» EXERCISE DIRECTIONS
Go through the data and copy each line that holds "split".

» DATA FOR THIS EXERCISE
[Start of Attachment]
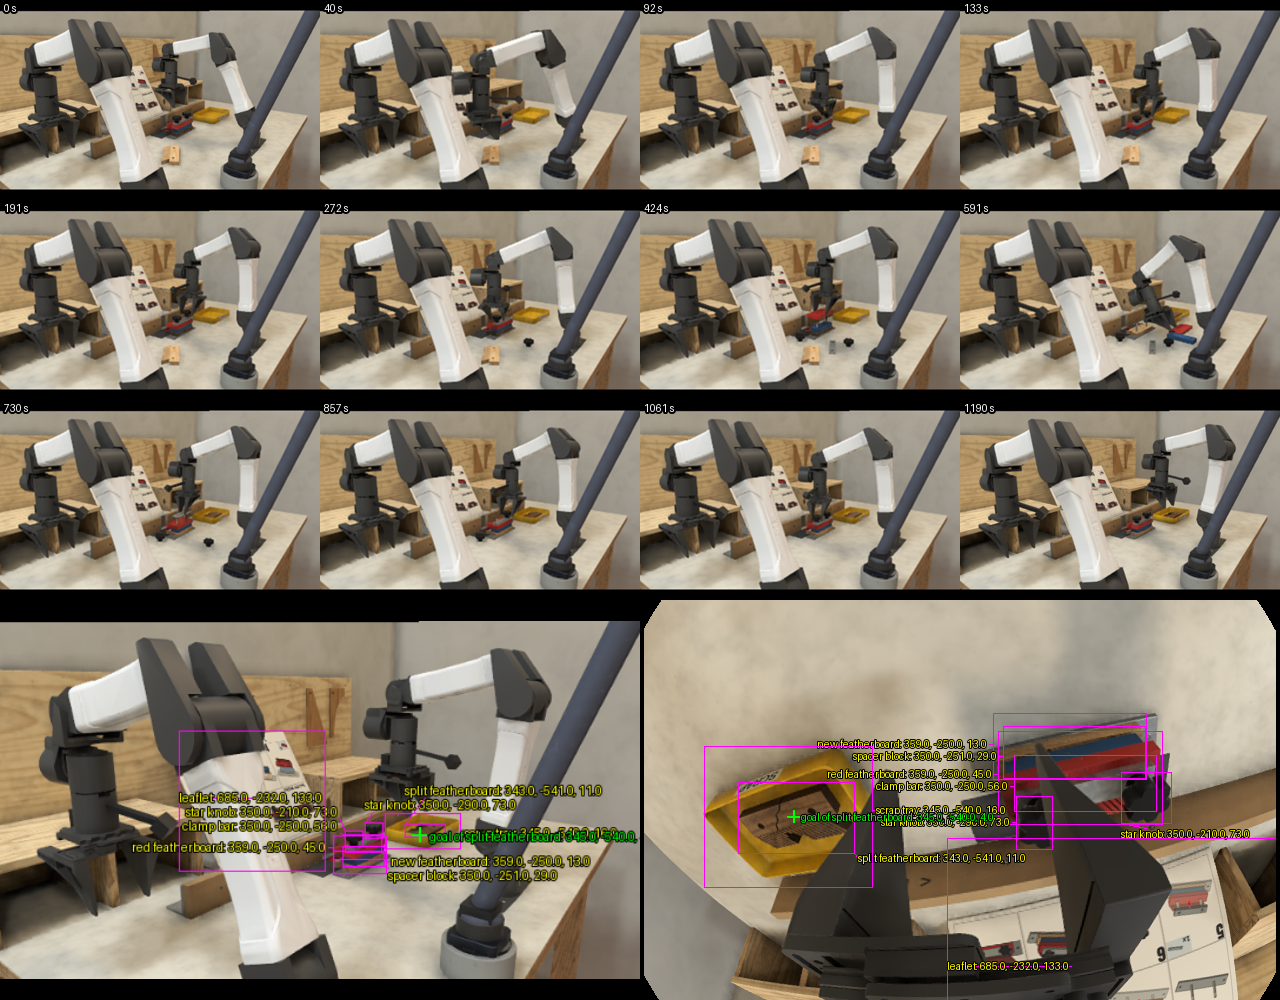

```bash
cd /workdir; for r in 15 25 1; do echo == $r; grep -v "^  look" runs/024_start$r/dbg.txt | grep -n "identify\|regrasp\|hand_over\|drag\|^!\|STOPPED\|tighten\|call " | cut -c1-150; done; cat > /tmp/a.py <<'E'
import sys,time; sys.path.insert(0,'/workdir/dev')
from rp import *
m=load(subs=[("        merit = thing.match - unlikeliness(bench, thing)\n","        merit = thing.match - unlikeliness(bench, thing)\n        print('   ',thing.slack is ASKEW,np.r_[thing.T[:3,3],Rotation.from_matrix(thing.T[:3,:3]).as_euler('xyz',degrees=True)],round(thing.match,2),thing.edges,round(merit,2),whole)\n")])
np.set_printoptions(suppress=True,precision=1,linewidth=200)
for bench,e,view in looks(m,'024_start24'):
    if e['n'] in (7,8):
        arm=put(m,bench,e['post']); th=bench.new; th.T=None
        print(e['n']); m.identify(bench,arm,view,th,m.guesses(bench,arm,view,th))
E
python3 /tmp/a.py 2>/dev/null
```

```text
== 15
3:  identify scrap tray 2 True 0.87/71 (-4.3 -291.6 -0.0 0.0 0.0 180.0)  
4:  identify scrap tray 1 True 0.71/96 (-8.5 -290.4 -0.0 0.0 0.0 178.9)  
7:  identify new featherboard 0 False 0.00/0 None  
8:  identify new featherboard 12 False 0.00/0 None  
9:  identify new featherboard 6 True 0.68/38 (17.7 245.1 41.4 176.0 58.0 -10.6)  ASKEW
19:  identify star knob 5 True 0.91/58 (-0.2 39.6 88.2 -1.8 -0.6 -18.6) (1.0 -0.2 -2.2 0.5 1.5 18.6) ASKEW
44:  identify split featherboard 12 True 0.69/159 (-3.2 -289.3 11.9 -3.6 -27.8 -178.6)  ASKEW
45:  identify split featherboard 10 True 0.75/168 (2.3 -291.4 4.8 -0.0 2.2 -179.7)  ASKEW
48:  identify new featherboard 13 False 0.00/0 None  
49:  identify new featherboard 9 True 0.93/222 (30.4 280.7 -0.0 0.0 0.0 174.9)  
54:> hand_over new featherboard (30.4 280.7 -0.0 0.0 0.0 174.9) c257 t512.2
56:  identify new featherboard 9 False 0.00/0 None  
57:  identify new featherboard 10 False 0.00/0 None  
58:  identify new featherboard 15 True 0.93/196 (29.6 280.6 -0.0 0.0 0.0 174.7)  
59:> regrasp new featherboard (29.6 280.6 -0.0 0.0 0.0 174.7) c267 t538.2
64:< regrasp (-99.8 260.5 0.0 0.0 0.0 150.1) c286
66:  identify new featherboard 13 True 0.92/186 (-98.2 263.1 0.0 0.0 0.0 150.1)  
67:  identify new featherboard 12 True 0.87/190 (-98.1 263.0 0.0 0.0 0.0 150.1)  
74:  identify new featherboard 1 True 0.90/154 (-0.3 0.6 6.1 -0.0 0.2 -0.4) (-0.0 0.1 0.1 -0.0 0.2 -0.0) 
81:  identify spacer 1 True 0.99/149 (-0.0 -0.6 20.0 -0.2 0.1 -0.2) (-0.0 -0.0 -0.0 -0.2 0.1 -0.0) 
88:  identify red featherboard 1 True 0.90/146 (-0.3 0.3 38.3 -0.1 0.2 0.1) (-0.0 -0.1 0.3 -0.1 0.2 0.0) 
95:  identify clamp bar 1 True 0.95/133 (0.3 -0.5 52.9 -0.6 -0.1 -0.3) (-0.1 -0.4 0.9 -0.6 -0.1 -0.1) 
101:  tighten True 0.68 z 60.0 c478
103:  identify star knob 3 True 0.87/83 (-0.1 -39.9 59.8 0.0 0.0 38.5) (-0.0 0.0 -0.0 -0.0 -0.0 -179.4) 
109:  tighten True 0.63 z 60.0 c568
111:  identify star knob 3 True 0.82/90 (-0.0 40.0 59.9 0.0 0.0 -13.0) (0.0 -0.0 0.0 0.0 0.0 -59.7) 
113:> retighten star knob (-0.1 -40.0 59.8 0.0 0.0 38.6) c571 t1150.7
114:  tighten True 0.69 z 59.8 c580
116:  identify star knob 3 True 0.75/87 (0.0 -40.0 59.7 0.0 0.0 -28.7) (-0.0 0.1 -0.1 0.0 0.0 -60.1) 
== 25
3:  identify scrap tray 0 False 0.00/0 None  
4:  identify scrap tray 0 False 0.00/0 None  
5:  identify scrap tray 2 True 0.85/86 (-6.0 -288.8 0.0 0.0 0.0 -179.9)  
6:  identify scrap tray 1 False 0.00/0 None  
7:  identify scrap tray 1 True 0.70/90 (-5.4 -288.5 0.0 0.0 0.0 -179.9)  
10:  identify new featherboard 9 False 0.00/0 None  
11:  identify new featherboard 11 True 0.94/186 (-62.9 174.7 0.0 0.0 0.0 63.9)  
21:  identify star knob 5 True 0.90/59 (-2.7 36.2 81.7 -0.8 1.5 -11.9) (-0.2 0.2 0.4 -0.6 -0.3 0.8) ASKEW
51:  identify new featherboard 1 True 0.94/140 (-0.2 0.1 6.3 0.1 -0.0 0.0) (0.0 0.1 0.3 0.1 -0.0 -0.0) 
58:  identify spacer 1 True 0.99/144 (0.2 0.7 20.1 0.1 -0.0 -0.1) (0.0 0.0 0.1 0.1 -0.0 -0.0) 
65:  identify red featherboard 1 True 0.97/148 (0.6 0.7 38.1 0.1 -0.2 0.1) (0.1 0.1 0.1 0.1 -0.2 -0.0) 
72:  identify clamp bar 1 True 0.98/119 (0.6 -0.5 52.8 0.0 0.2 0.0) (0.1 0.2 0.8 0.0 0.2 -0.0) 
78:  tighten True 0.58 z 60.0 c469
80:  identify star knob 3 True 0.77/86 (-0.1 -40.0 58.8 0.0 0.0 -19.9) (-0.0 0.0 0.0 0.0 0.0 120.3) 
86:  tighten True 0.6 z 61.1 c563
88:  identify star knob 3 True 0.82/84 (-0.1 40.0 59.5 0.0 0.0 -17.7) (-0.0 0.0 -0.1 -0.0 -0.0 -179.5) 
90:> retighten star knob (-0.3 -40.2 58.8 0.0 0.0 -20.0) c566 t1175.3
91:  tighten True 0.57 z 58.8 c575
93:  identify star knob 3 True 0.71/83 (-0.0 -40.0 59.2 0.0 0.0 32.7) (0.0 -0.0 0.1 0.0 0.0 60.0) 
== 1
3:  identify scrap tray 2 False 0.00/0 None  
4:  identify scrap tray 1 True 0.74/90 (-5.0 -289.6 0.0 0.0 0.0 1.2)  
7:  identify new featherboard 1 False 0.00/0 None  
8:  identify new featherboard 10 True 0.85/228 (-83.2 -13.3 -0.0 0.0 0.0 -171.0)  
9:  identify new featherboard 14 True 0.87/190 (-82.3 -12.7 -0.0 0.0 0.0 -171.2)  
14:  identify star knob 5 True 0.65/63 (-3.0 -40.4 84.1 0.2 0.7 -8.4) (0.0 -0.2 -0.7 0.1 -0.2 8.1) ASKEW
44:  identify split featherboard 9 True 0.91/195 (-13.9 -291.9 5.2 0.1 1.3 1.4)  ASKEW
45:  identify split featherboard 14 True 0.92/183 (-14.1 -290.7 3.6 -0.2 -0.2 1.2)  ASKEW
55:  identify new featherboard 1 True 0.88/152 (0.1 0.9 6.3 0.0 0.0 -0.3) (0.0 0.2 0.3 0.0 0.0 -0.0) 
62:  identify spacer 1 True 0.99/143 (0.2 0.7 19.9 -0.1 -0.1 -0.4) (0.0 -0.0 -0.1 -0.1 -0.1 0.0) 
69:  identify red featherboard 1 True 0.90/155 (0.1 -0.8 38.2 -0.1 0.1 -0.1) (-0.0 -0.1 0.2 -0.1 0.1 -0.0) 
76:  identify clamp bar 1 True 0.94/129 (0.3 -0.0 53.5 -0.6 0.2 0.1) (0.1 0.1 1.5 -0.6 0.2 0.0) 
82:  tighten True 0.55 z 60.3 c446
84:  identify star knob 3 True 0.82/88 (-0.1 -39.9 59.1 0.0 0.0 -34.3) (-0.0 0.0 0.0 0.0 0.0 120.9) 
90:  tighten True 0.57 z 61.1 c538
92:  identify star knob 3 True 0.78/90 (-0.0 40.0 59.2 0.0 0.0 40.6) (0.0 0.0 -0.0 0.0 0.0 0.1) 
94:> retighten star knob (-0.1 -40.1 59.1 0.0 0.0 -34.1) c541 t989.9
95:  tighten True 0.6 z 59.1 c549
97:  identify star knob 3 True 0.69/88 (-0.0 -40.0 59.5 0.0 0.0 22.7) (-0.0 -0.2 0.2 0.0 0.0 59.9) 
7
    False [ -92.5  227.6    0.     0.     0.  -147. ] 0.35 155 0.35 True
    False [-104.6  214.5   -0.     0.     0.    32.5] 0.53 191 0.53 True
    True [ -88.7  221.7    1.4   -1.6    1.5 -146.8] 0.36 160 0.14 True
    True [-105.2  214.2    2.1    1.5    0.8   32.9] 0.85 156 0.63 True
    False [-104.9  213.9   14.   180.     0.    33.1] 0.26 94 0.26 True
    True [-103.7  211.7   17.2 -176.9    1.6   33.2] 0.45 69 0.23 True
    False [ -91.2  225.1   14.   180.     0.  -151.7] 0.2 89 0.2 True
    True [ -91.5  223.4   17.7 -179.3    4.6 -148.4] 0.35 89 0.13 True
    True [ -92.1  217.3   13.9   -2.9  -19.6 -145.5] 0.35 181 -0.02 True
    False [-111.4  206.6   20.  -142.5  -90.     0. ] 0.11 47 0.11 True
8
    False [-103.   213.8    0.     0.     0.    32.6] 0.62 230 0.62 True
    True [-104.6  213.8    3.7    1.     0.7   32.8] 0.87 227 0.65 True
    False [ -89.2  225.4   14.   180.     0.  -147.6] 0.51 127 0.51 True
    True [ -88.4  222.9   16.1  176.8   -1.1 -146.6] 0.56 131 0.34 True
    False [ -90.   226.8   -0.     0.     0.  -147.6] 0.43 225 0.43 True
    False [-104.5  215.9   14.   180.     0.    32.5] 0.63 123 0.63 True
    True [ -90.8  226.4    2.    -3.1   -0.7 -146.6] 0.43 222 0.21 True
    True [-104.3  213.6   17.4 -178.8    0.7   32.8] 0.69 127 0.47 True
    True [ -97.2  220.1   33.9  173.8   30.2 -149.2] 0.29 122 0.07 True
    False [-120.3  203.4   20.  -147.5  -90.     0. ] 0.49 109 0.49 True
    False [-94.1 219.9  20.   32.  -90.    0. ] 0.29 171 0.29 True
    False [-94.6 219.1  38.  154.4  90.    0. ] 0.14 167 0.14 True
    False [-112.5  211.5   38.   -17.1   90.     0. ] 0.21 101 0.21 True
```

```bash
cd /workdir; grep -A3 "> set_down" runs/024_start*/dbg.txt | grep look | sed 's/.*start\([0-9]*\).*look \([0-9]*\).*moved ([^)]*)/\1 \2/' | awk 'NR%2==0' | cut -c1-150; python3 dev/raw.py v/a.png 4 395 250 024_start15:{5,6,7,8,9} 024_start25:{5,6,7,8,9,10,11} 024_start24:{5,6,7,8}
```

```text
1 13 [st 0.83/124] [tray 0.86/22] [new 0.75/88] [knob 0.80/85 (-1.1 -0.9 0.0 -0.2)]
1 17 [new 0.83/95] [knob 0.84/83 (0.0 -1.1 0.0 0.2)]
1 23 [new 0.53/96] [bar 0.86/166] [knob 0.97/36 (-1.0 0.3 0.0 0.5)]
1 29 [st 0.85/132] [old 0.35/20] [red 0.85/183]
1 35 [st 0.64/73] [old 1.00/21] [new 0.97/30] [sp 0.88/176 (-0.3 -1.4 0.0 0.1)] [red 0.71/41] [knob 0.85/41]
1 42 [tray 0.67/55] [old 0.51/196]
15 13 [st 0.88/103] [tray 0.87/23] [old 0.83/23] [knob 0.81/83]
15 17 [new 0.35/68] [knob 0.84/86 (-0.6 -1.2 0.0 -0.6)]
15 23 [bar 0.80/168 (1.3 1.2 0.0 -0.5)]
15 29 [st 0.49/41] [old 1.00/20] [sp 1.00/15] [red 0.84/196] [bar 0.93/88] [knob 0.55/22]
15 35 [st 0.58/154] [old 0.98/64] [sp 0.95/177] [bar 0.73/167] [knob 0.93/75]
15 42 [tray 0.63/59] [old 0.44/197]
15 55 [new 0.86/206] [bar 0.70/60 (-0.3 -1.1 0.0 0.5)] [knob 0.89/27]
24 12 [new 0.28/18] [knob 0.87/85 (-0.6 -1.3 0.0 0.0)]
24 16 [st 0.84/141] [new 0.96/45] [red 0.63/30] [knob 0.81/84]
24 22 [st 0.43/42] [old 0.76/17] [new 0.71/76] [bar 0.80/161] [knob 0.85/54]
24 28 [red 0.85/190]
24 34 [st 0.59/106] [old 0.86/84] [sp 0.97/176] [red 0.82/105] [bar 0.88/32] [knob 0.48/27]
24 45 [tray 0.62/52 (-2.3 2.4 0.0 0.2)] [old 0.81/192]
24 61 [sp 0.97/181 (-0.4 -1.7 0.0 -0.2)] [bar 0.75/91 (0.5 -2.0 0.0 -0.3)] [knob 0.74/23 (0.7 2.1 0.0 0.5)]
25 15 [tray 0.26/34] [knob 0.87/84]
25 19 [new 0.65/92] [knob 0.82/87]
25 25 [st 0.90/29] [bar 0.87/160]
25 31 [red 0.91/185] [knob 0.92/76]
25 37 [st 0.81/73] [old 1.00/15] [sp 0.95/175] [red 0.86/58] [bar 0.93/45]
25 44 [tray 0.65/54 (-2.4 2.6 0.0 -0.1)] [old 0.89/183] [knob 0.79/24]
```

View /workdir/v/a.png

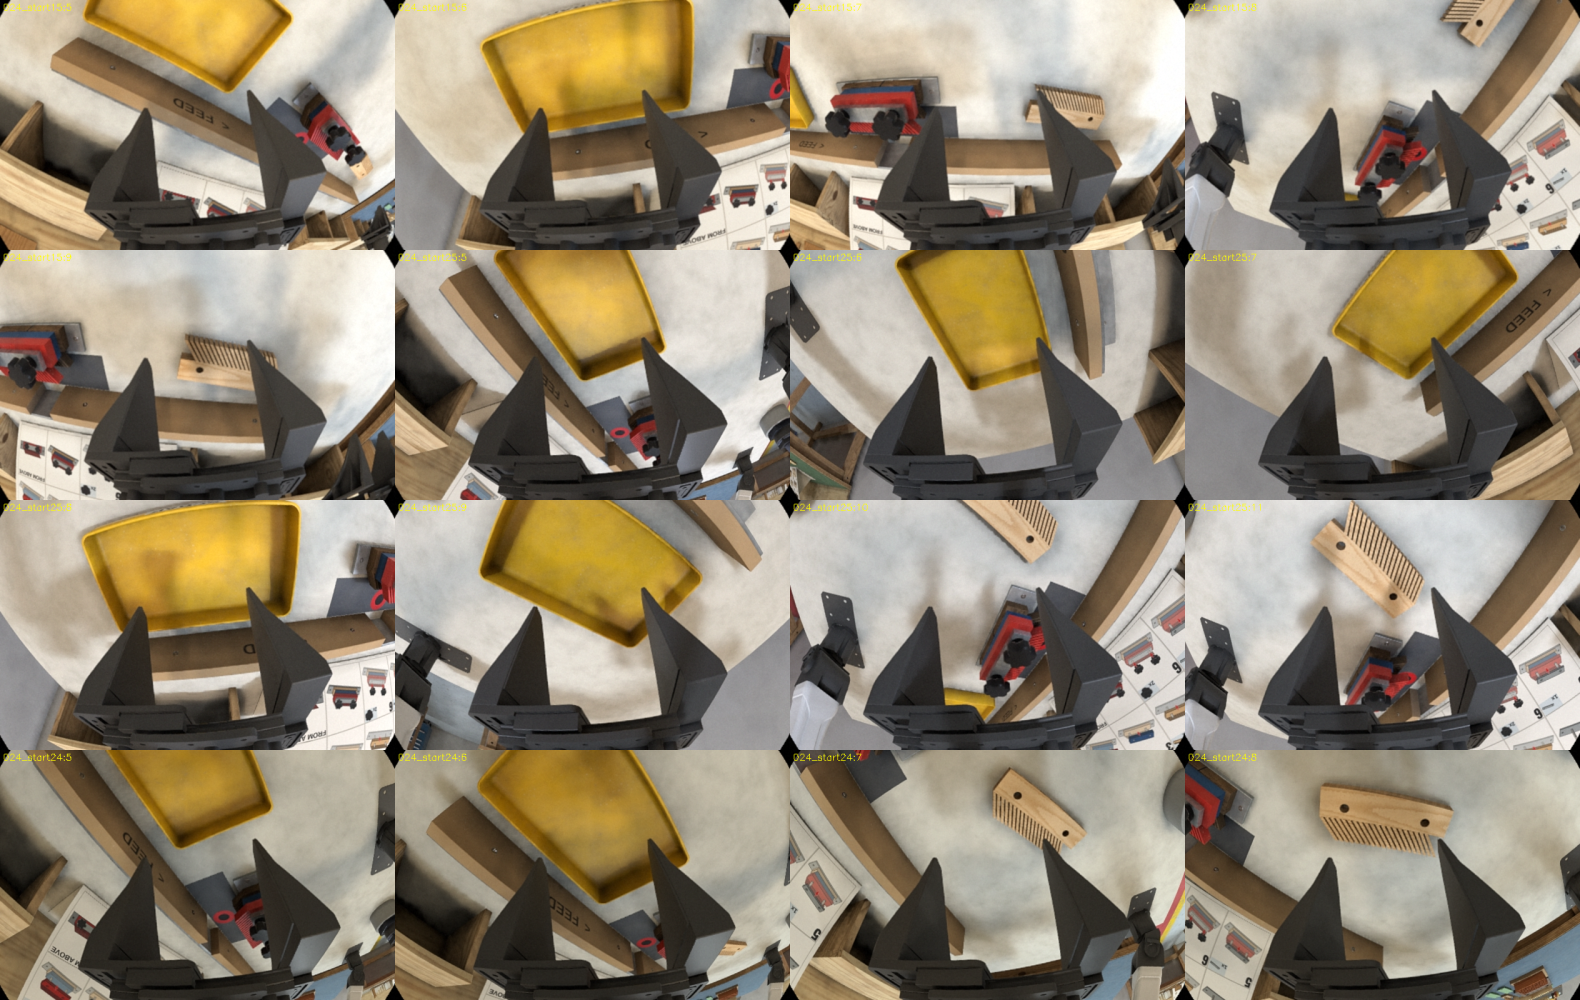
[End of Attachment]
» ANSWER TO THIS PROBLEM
44:  identify split featherboard 12 True 0.69/159 (-3.2 -289.3 11.9 -3.6 -27.8 -178.6)  ASKEW
45:  identify split featherboard 10 True 0.75/168 (2.3 -291.4 4.8 -0.0 2.2 -179.7)  ASKEW
44:  identify split featherboard 9 True 0.91/195 (-13.9 -291.9 5.2 0.1 1.3 1.4)  ASKEW
45:  identify split featherboard 14 True 0.92/183 (-14.1 -290.7 3.6 -0.2 -0.2 1.2)  ASKEW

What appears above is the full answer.